BREAKING! COVID-19 Drugs: University Of Chicago Study Identifies Ebselen, A Preexisting Organoselenium Drug As A Potential Candidate For COVID-19 Treatments
: Researchers from the Pritzker School of Molecular Engineering (PME) at the University of Chicago have identified by using state-of-the-art computer simulations, a potential drug candidate that can be repurposed to treat COVID-19.
The drug Ebselen also called PZ 51, DR3305 orSPI-1005, is a synthetic organoselenium drug molecule with anti-inflammatory, anti-oxidant and cytoprotective activity. It acts as a mimic of glutathione peroxidase and can also react with peroxynitrite. It is used in experimental aspects for the treatment for reperfusion injury and stroke, hearing loss and tinnitus, and bipolar disorder.
Ebselen is a potent scavenger of hydrogen peroxide as well as hydroperoxides including membrane bound phospholipid and cholesterylester hydroperoxides. Several ebselen analogs have been shown to scavenge hydrogen peroxide in the presence of thiols.
Previous studies preliminarily demonstrated that Ebselen exhibits promising inhibitory activity against COVID-19 in cell-based assays. https://www.nature.com/articles/s41586-020-2223-y
The inhibitory effect was attributed to irreversible inhibition of the main protease
via a covalent bond formation with the thiol group of the active center's cysteine (Cys-145).
The new research on Ebselen as a drug candidate by University of Chicago researchers based on its binding potential is currently published on a preprint server but will be published in the journal Science Advances in the next few days as it has already been peer reviewed. https://arxiv.org/abs/2005.09805
Professor Dr Juan de Pablo and his students in the early part of the year had used their molecular modeling expertise to help find a potential treatment against the disease. They were not the only ones. Other groups around the world were beginning to use supercomputers to rapidly screen thousands of existing compounds for potential use against the SARS-CoV-2 virus.
Dr de Pablo explained to Thailand Medical News, "By virtue of the large number of compounds considered in high throughput screens, those calculations must necessarily involve a number of simplifications, and the results must then be evaluated using experiments and more refined calculations."
The study team first focused on finding a weakness in the virus to target. They chose its main protease: Mpro. Mpro is a key coronavirus enzyme that plays a central role in the virus' life cycle. It facilitates the virus' ability to transcribe its RNA and replicate its genome within the host cell.
The pharmaceutical drug that shows promise as a weapon against Mpro was identified and this was Ebselen.
It has been reported that in combination with silver, Ebselen treats five clinically difficult-to-manage antibiotic-resistant Gram-negative bacteria.
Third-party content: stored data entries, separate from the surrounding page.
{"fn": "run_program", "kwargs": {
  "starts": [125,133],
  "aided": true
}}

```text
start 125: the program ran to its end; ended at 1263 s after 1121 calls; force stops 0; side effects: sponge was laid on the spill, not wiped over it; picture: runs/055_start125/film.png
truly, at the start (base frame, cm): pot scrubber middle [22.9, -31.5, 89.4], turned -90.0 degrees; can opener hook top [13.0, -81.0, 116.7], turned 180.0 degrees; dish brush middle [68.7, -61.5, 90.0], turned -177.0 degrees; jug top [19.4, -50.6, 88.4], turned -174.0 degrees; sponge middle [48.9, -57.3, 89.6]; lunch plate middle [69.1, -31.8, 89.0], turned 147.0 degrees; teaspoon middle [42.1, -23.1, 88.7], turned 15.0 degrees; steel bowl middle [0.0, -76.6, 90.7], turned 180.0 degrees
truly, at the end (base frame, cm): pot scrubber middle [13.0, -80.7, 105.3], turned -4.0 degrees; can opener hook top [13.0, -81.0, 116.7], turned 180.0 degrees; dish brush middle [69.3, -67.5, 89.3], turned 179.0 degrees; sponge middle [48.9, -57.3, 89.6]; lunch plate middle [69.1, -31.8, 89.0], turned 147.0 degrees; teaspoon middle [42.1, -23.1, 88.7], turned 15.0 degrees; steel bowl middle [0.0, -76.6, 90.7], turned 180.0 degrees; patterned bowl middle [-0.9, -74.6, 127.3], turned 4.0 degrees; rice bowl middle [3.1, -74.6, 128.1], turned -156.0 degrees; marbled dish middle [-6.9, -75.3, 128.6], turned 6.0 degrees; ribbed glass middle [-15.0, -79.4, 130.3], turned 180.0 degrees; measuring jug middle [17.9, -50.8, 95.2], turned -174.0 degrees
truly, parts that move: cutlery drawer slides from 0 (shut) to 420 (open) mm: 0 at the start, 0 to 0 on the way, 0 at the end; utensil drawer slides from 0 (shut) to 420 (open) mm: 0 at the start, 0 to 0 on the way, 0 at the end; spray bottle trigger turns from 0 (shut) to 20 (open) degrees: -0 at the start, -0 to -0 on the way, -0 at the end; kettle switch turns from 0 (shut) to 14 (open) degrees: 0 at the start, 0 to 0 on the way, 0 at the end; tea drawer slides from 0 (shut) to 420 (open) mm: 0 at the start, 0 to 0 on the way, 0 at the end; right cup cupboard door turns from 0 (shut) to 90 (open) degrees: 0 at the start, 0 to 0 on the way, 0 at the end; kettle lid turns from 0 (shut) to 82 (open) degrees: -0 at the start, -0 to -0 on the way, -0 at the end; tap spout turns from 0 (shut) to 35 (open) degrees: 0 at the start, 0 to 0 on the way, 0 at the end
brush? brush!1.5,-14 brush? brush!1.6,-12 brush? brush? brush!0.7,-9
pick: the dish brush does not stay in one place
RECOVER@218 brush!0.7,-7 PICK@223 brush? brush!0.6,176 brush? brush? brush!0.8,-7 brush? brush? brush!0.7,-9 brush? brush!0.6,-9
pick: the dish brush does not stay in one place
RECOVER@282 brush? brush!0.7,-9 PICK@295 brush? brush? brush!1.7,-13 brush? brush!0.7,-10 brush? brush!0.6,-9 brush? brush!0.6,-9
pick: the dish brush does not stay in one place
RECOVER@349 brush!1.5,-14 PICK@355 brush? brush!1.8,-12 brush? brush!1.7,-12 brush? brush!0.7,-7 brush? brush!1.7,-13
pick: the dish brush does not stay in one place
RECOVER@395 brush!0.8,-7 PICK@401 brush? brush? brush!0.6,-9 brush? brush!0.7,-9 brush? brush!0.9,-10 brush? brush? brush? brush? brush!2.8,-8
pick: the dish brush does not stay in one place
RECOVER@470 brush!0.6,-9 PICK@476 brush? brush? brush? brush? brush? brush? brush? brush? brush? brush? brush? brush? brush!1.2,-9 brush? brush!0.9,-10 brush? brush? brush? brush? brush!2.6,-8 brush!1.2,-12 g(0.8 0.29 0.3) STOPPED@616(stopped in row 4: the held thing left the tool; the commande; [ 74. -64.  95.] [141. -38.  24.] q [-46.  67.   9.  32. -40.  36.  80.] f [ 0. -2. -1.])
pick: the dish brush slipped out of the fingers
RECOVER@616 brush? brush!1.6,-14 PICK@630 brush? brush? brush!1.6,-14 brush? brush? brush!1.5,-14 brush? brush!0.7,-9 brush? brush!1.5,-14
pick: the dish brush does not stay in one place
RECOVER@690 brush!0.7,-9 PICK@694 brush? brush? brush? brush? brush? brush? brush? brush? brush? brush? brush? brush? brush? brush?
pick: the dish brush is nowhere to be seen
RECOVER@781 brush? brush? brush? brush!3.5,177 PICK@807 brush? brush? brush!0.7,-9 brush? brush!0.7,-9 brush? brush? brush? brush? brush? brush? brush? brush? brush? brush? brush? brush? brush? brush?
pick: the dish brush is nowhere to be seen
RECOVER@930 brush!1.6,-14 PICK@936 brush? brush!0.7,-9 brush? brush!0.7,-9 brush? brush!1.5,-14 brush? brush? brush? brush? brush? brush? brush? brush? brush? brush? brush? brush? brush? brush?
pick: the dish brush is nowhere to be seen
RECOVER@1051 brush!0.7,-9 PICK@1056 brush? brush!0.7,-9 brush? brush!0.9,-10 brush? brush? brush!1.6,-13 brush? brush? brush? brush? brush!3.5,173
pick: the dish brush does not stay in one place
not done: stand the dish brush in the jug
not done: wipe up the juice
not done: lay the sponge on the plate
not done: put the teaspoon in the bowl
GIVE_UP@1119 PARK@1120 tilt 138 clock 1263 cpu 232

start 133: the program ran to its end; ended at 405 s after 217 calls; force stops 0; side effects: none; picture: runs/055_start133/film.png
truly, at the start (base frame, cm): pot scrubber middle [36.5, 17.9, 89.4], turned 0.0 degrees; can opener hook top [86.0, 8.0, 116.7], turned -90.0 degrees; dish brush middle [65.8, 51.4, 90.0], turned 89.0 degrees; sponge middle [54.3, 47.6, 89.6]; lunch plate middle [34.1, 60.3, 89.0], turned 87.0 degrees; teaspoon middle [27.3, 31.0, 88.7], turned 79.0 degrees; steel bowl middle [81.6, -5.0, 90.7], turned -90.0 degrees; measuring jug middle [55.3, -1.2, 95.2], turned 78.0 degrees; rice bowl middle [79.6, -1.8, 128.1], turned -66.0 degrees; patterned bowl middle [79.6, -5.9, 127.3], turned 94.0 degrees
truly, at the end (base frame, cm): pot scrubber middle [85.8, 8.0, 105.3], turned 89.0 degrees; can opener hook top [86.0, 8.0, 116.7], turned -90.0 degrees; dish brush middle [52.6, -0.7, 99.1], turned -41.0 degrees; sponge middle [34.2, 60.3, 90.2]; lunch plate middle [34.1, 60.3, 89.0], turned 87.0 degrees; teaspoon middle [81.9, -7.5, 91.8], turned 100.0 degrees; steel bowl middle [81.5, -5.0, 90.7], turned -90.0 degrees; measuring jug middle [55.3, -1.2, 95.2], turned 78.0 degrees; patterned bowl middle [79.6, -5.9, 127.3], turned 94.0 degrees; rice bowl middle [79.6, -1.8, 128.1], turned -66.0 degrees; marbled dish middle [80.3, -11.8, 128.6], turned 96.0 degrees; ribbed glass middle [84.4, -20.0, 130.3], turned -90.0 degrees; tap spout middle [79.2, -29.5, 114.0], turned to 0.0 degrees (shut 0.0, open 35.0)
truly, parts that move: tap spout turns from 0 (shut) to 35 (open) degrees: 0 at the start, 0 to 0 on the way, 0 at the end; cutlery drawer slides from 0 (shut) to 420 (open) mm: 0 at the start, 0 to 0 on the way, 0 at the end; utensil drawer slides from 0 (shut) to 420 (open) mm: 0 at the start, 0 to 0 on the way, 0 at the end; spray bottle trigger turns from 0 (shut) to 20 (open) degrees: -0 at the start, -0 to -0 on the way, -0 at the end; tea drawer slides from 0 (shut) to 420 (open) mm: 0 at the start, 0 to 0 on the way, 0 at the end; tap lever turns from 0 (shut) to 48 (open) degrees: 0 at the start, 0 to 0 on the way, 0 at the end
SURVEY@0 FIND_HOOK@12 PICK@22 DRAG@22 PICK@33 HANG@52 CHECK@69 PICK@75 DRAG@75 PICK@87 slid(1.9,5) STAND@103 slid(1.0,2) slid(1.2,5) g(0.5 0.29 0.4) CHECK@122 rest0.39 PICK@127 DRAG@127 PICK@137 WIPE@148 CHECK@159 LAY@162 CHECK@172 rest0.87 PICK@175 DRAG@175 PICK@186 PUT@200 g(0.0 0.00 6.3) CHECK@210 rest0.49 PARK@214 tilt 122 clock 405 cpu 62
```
Significantly, several clinical trials have prove
n its safety for use in humans.
Dr de Pablo and his students set out to develop detailed models of the enzyme and the drug. Using those models and sophisticated supercomputer simulations, they discovered that the small Ebselen molecule is able to decrease Mpro's activity in two different ways.
Dr de Pablo highlighted, "In addition to binding at the catalytic site of the enzyme, Ebselen also binds strongly to a distant site, which interferes with the enzyme's catalytic function by relying on a mechanism in which information is carried from one region of a large molecule to another region far away from it through subtle structural reorganizations."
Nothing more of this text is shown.